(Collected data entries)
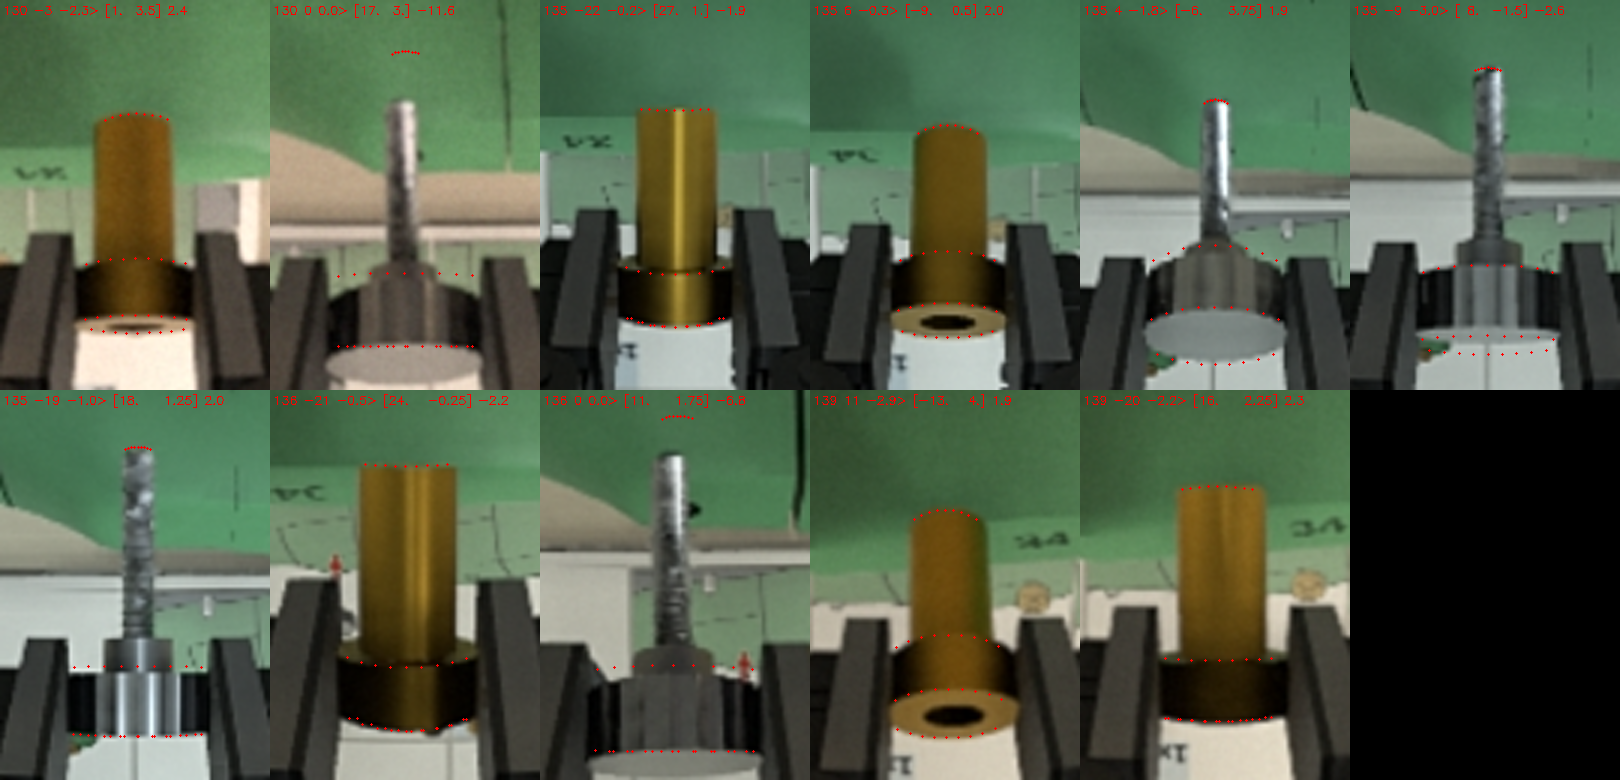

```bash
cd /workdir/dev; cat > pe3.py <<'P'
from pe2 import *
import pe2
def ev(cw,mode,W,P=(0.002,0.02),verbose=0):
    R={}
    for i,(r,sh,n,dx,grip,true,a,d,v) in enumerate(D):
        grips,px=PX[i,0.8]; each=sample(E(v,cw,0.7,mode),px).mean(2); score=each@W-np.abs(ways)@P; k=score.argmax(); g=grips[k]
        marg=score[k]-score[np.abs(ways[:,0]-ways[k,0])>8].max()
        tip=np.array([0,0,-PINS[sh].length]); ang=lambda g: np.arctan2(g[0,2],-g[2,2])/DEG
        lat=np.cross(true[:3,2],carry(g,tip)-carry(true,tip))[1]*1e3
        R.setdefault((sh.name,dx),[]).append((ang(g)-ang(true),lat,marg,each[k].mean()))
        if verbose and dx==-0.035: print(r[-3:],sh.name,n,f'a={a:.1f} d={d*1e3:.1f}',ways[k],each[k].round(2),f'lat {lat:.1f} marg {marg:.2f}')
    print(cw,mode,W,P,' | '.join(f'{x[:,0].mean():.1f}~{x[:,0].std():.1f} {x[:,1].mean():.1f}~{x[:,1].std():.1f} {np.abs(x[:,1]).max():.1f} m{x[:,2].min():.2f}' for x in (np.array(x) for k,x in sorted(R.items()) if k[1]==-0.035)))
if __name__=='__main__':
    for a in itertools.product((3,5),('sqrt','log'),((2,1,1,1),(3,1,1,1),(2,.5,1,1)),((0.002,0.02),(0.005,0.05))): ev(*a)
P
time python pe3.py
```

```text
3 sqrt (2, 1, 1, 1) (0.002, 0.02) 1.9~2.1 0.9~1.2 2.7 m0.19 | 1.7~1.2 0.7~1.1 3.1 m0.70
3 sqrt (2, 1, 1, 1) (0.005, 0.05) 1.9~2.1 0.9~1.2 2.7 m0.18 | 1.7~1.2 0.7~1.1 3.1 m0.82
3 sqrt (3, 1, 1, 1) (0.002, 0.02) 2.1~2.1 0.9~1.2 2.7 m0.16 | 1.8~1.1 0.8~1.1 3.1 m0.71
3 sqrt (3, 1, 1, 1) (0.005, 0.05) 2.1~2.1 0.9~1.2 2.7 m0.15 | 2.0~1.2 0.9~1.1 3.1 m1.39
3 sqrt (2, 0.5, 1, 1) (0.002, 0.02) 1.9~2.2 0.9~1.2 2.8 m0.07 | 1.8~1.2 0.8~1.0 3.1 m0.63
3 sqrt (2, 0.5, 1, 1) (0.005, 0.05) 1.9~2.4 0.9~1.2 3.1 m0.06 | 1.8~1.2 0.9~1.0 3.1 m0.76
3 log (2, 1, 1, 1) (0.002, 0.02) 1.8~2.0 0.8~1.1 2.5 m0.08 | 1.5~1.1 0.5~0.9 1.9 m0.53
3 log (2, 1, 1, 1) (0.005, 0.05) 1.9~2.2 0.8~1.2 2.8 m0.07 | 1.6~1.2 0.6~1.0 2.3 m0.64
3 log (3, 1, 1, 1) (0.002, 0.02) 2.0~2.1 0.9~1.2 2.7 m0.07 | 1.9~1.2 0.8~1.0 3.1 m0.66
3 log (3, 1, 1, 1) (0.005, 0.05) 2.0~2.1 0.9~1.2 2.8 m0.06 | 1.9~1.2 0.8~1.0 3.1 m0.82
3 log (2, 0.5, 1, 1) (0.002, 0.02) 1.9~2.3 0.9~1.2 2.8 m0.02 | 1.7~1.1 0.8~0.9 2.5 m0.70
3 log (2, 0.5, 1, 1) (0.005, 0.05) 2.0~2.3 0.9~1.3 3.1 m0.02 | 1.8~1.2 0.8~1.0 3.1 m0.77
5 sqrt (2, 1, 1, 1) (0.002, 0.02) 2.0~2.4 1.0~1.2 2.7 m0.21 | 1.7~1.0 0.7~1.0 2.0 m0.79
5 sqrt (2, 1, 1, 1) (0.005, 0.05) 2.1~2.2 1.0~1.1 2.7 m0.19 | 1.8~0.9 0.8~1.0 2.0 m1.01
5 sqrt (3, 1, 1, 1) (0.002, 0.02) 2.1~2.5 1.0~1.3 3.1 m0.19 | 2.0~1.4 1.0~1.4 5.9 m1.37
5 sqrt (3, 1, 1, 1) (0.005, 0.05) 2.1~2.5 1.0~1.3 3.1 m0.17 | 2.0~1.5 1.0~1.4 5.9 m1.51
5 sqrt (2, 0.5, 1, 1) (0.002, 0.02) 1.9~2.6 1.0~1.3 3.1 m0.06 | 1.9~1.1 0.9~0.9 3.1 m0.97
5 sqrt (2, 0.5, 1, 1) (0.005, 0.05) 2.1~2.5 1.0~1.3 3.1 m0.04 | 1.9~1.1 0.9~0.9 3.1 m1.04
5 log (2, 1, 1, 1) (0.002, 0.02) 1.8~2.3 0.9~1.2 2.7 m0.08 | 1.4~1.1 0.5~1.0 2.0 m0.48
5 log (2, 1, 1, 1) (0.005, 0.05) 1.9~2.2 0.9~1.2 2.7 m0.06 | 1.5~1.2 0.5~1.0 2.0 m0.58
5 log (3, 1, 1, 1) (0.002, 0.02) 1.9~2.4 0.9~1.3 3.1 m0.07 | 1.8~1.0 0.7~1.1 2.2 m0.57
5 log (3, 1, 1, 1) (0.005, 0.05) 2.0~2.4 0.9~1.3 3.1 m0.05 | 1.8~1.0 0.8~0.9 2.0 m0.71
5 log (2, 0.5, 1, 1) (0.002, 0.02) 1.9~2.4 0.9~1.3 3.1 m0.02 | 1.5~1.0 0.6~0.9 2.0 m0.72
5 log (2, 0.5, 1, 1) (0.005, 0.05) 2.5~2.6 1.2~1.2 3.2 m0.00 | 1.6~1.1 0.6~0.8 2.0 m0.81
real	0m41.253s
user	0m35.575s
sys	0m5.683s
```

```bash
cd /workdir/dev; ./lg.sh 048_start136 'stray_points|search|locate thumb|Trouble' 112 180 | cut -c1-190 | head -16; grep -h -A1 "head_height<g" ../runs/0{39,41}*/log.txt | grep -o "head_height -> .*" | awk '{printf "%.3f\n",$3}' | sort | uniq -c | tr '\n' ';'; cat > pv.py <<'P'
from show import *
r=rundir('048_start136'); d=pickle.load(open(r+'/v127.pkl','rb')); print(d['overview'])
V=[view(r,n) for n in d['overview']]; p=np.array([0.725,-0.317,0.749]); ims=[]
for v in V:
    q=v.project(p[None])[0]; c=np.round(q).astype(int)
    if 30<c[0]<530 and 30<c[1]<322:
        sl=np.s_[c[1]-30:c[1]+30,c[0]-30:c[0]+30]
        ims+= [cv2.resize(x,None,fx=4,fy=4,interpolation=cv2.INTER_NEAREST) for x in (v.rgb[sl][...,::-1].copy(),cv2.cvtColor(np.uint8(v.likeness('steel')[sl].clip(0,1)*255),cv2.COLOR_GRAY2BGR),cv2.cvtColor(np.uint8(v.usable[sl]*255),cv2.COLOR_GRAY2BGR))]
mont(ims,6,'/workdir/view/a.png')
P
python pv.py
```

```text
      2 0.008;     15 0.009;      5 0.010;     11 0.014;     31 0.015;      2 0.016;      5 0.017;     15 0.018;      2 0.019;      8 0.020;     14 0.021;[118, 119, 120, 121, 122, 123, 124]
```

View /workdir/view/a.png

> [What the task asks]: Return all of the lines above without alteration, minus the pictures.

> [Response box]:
```bash
cd /workdir/dev; cat > pe3.py <<'P'
from pe2 import *
import pe2
def ev(cw,mode,W,P=(0.002,0.02),verbose=0):
    R={}
    for i,(r,sh,n,dx,grip,true,a,d,v) in enumerate(D):
        grips,px=PX[i,0.8]; each=sample(E(v,cw,0.7,mode),px).mean(2); score=each@W-np.abs(ways)@P; k=score.argmax(); g=grips[k]
        marg=score[k]-score[np.abs(ways[:,0]-ways[k,0])>8].max()
        tip=np.array([0,0,-PINS[sh].length]); ang=lambda g: np.arctan2(g[0,2],-g[2,2])/DEG
        lat=np.cross(true[:3,2],carry(g,tip)-carry(true,tip))[1]*1e3
        R.setdefault((sh.name,dx),[]).append((ang(g)-ang(true),lat,marg,each[k].mean()))
        if verbose and dx==-0.035: print(r[-3:],sh.name,n,f'a={a:.1f} d={d*1e3:.1f}',ways[k],each[k].round(2),f'lat {lat:.1f} marg {marg:.2f}')
    print(cw,mode,W,P,' | '.join(f'{x[:,0].mean():.1f}~{x[:,0].std():.1f} {x[:,1].mean():.1f}~{x[:,1].std():.1f} {np.abs(x[:,1]).max():.1f} m{x[:,2].min():.2f}' for x in (np.array(x) for k,x in sorted(R.items()) if k[1]==-0.035)))
if __name__=='__main__':
    for a in itertools.product((3,5),('sqrt','log'),((2,1,1,1),(3,1,1,1),(2,.5,1,1)),((0.002,0.02),(0.005,0.05))): ev(*a)
P
time python pe3.py
```

```text
3 sqrt (2, 1, 1, 1) (0.002, 0.02) 1.9~2.1 0.9~1.2 2.7 m0.19 | 1.7~1.2 0.7~1.1 3.1 m0.70
3 sqrt (2, 1, 1, 1) (0.005, 0.05) 1.9~2.1 0.9~1.2 2.7 m0.18 | 1.7~1.2 0.7~1.1 3.1 m0.82
3 sqrt (3, 1, 1, 1) (0.002, 0.02) 2.1~2.1 0.9~1.2 2.7 m0.16 | 1.8~1.1 0.8~1.1 3.1 m0.71
3 sqrt (3, 1, 1, 1) (0.005, 0.05) 2.1~2.1 0.9~1.2 2.7 m0.15 | 2.0~1.2 0.9~1.1 3.1 m1.39
3 sqrt (2, 0.5, 1, 1) (0.002, 0.02) 1.9~2.2 0.9~1.2 2.8 m0.07 | 1.8~1.2 0.8~1.0 3.1 m0.63
3 sqrt (2, 0.5, 1, 1) (0.005, 0.05) 1.9~2.4 0.9~1.2 3.1 m0.06 | 1.8~1.2 0.9~1.0 3.1 m0.76
3 log (2, 1, 1, 1) (0.002, 0.02) 1.8~2.0 0.8~1.1 2.5 m0.08 | 1.5~1.1 0.5~0.9 1.9 m0.53
3 log (2, 1, 1, 1) (0.005, 0.05) 1.9~2.2 0.8~1.2 2.8 m0.07 | 1.6~1.2 0.6~1.0 2.3 m0.64
3 log (3, 1, 1, 1) (0.002, 0.02) 2.0~2.1 0.9~1.2 2.7 m0.07 | 1.9~1.2 0.8~1.0 3.1 m0.66
3 log (3, 1, 1, 1) (0.005, 0.05) 2.0~2.1 0.9~1.2 2.8 m0.06 | 1.9~1.2 0.8~1.0 3.1 m0.82
3 log (2, 0.5, 1, 1) (0.002, 0.02) 1.9~2.3 0.9~1.2 2.8 m0.02 | 1.7~1.1 0.8~0.9 2.5 m0.70
3 log (2, 0.5, 1, 1) (0.005, 0.05) 2.0~2.3 0.9~1.3 3.1 m0.02 | 1.8~1.2 0.8~1.0 3.1 m0.77
5 sqrt (2, 1, 1, 1) (0.002, 0.02) 2.0~2.4 1.0~1.2 2.7 m0.21 | 1.7~1.0 0.7~1.0 2.0 m0.79
5 sqrt (2, 1, 1, 1) (0.005, 0.05) 2.1~2.2 1.0~1.1 2.7 m0.19 | 1.8~0.9 0.8~1.0 2.0 m1.01
5 sqrt (3, 1, 1, 1) (0.002, 0.02) 2.1~2.5 1.0~1.3 3.1 m0.19 | 2.0~1.4 1.0~1.4 5.9 m1.37
5 sqrt (3, 1, 1, 1) (0.005, 0.05) 2.1~2.5 1.0~1.3 3.1 m0.17 | 2.0~1.5 1.0~1.4 5.9 m1.51
5 sqrt (2, 0.5, 1, 1) (0.002, 0.02) 1.9~2.6 1.0~1.3 3.1 m0.06 | 1.9~1.1 0.9~0.9 3.1 m0.97
5 sqrt (2, 0.5, 1, 1) (0.005, 0.05) 2.1~2.5 1.0~1.3 3.1 m0.04 | 1.9~1.1 0.9~0.9 3.1 m1.04
5 log (2, 1, 1, 1) (0.002, 0.02) 1.8~2.3 0.9~1.2 2.7 m0.08 | 1.4~1.1 0.5~1.0 2.0 m0.48
5 log (2, 1, 1, 1) (0.005, 0.05) 1.9~2.2 0.9~1.2 2.7 m0.06 | 1.5~1.2 0.5~1.0 2.0 m0.58
5 log (3, 1, 1, 1) (0.002, 0.02) 1.9~2.4 0.9~1.3 3.1 m0.07 | 1.8~1.0 0.7~1.1 2.2 m0.57
5 log (3, 1, 1, 1) (0.005, 0.05) 2.0~2.4 0.9~1.3 3.1 m0.05 | 1.8~1.0 0.8~0.9 2.0 m0.71
5 log (2, 0.5, 1, 1) (0.002, 0.02) 1.9~2.4 0.9~1.3 3.1 m0.02 | 1.5~1.0 0.6~0.9 2.0 m0.72
5 log (2, 0.5, 1, 1) (0.005, 0.05) 2.5~2.6 1.2~1.2 3.2 m0.00 | 1.6~1.1 0.6~0.8 2.0 m0.81
real	0m41.253s
user	0m35.575s
sys	0m5.683s
```

```bash
cd /workdir/dev; ./lg.sh 048_start136 'stray_points|search|locate thumb|Trouble' 112 180 | cut -c1-190 | head -16; grep -h -A1 "head_height<g" ../runs/0{39,41}*/log.txt | grep -o "head_height -> .*" | awk '{printf "%.3f\n",$3}' | sort | uniq -c | tr '\n' ';'; cat > pv.py <<'P'
from show import *
r=rundir('048_start136'); d=pickle.load(open(r+'/v127.pkl','rb')); print(d['overview'])
V=[view(r,n) for n in d['overview']]; p=np.array([0.725,-0.317,0.749]); ims=[]
for v in V:
    q=v.project(p[None])[0]; c=np.round(q).astype(int)
    if 30<c[0]<530 and 30<c[1]<322:
        sl=np.s_[c[1]-30:c[1]+30,c[0]-30:c[0]+30]
        ims+= [cv2.resize(x,None,fx=4,fy=4,interpolation=cv2.INTER_NEAREST) for x in (v.rgb[sl][...,::-1].copy(),cv2.cvtColor(np.uint8(v.likeness('steel')[sl].clip(0,1)*255),cv2.COLOR_GRAY2BGR),cv2.cvtColor(np.uint8(v.usable[sl]*255),cv2.COLOR_GRAY2BGR))]
mont(ims,6,'/workdir/view/a.png')
P
python pv.py
```

```text
      2 0.008;     15 0.009;      5 0.010;     11 0.014;     31 0.015;      2 0.016;      5 0.017;     15 0.018;      2 0.019;      8 0.020;     14 0.021;[118, 119, 120, 121, 122, 123, 124]
```

View /workdir/view/a.png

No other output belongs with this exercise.